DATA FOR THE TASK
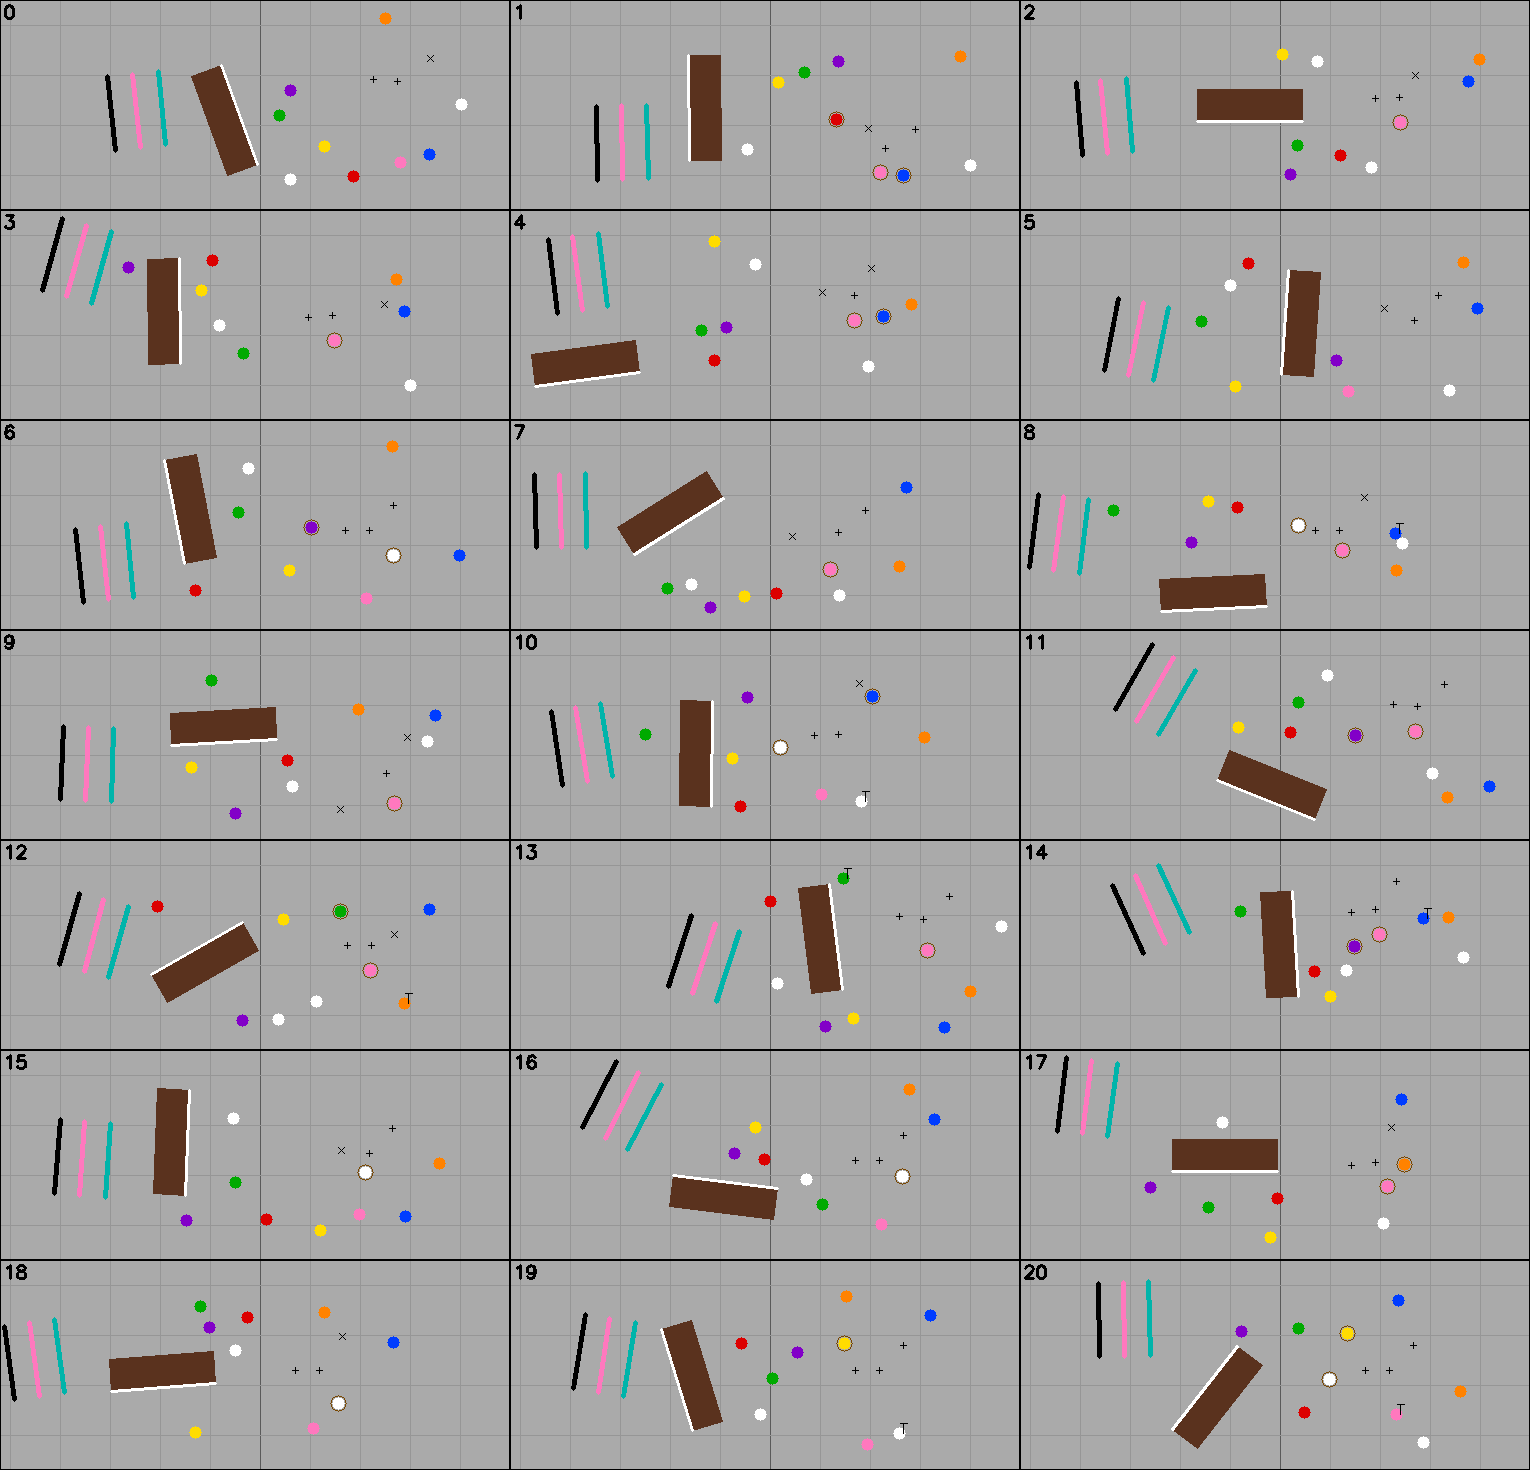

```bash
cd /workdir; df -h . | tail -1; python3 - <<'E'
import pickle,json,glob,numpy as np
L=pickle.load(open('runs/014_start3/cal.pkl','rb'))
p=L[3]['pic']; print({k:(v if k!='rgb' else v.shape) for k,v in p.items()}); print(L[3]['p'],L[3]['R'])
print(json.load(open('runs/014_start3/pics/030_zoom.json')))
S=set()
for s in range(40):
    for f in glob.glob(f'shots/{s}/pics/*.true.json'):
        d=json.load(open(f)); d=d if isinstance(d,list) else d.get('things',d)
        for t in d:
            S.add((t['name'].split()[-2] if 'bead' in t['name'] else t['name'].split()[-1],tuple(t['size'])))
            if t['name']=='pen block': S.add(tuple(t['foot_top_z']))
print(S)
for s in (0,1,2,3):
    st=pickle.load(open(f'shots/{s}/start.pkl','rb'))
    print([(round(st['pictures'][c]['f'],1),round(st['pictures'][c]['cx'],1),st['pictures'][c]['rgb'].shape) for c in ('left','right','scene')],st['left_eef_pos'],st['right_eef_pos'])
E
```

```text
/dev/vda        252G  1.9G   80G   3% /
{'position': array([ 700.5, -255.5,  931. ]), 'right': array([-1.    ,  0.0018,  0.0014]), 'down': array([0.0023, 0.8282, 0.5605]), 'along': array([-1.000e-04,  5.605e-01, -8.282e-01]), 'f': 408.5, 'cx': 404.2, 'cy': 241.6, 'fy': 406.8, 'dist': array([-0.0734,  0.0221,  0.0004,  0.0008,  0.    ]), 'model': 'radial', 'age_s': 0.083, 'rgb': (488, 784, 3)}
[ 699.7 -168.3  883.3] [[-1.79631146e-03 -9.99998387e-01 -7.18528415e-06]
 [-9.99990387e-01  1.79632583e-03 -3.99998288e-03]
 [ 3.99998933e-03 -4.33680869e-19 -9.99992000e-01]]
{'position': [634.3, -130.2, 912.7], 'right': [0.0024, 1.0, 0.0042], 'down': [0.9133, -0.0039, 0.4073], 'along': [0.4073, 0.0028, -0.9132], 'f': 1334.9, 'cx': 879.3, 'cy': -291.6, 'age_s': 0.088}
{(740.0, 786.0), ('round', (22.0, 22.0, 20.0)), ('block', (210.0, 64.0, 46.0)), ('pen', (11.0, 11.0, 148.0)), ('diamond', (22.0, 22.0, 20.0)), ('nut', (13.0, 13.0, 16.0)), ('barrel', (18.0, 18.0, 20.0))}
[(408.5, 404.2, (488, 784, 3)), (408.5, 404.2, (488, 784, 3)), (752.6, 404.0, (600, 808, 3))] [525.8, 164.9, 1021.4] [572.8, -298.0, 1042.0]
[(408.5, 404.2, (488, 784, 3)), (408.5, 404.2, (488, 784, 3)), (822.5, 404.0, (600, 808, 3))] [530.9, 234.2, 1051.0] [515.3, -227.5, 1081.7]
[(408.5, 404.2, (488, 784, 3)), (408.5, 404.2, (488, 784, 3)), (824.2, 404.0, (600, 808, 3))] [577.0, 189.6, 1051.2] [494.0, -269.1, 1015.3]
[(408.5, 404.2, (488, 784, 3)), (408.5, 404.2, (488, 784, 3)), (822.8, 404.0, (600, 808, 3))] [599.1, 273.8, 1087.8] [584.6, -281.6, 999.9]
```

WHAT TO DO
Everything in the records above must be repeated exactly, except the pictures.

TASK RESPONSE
```bash
cd /workdir; df -h . | tail -1; python3 - <<'E'
import pickle,json,glob,numpy as np
L=pickle.load(open('runs/014_start3/cal.pkl','rb'))
p=L[3]['pic']; print({k:(v if k!='rgb' else v.shape) for k,v in p.items()}); print(L[3]['p'],L[3]['R'])
print(json.load(open('runs/014_start3/pics/030_zoom.json')))
S=set()
for s in range(40):
    for f in glob.glob(f'shots/{s}/pics/*.true.json'):
        d=json.load(open(f)); d=d if isinstance(d,list) else d.get('things',d)
        for t in d:
            S.add((t['name'].split()[-2] if 'bead' in t['name'] else t['name'].split()[-1],tuple(t['size'])))
            if t['name']=='pen block': S.add(tuple(t['foot_top_z']))
print(S)
for s in (0,1,2,3):
    st=pickle.load(open(f'shots/{s}/start.pkl','rb'))
    print([(round(st['pictures'][c]['f'],1),round(st['pictures'][c]['cx'],1),st['pictures'][c]['rgb'].shape) for c in ('left','right','scene')],st['left_eef_pos'],st['right_eef_pos'])
E
```

```text
/dev/vda        252G  1.9G   80G   3% /
{'position': array([ 700.5, -255.5,  931. ]), 'right': array([-1.    ,  0.0018,  0.0014]), 'down': array([0.0023, 0.8282, 0.5605]), 'along': array([-1.000e-04,  5.605e-01, -8.282e-01]), 'f': 408.5, 'cx': 404.2, 'cy': 241.6, 'fy': 406.8, 'dist': array([-0.0734,  0.0221,  0.0004,  0.0008,  0.    ]), 'model': 'radial', 'age_s': 0.083, 'rgb': (488, 784, 3)}
[ 699.7 -168.3  883.3] [[-1.79631146e-03 -9.99998387e-01 -7.18528415e-06]
 [-9.99990387e-01  1.79632583e-03 -3.99998288e-03]
 [ 3.99998933e-03 -4.33680869e-19 -9.99992000e-01]]
{'position': [634.3, -130.2, 912.7], 'right': [0.0024, 1.0, 0.0042], 'down': [0.9133, -0.0039, 0.4073], 'along': [0.4073, 0.0028, -0.9132], 'f': 1334.9, 'cx': 879.3, 'cy': -291.6, 'age_s': 0.088}
{(740.0, 786.0), ('round', (22.0, 22.0, 20.0)), ('block', (210.0, 64.0, 46.0)), ('pen', (11.0, 11.0, 148.0)), ('diamond', (22.0, 22.0, 20.0)), ('nut', (13.0, 13.0, 16.0)), ('barrel', (18.0, 18.0, 20.0))}
[(408.5, 404.2, (488, 784, 3)), (408.5, 404.2, (488, 784, 3)), (752.6, 404.0, (600, 808, 3))] [525.8, 164.9, 1021.4] [572.8, -298.0, 1042.0]
[(408.5, 404.2, (488, 784, 3)), (408.5, 404.2, (488, 784, 3)), (822.5, 404.0, (600, 808, 3))] [530.9, 234.2, 1051.0] [515.3, -227.5, 1081.7]
[(408.5, 404.2, (488, 784, 3)), (408.5, 404.2, (488, 784, 3)), (824.2, 404.0, (600, 808, 3))] [577.0, 189.6, 1051.2] [494.0, -269.1, 1015.3]
[(408.5, 404.2, (488, 784, 3)), (408.5, 404.2, (488, 784, 3)), (822.8, 404.0, (600, 808, 3))] [599.1, 273.8, 1087.8] [584.6, -281.6, 999.9]
```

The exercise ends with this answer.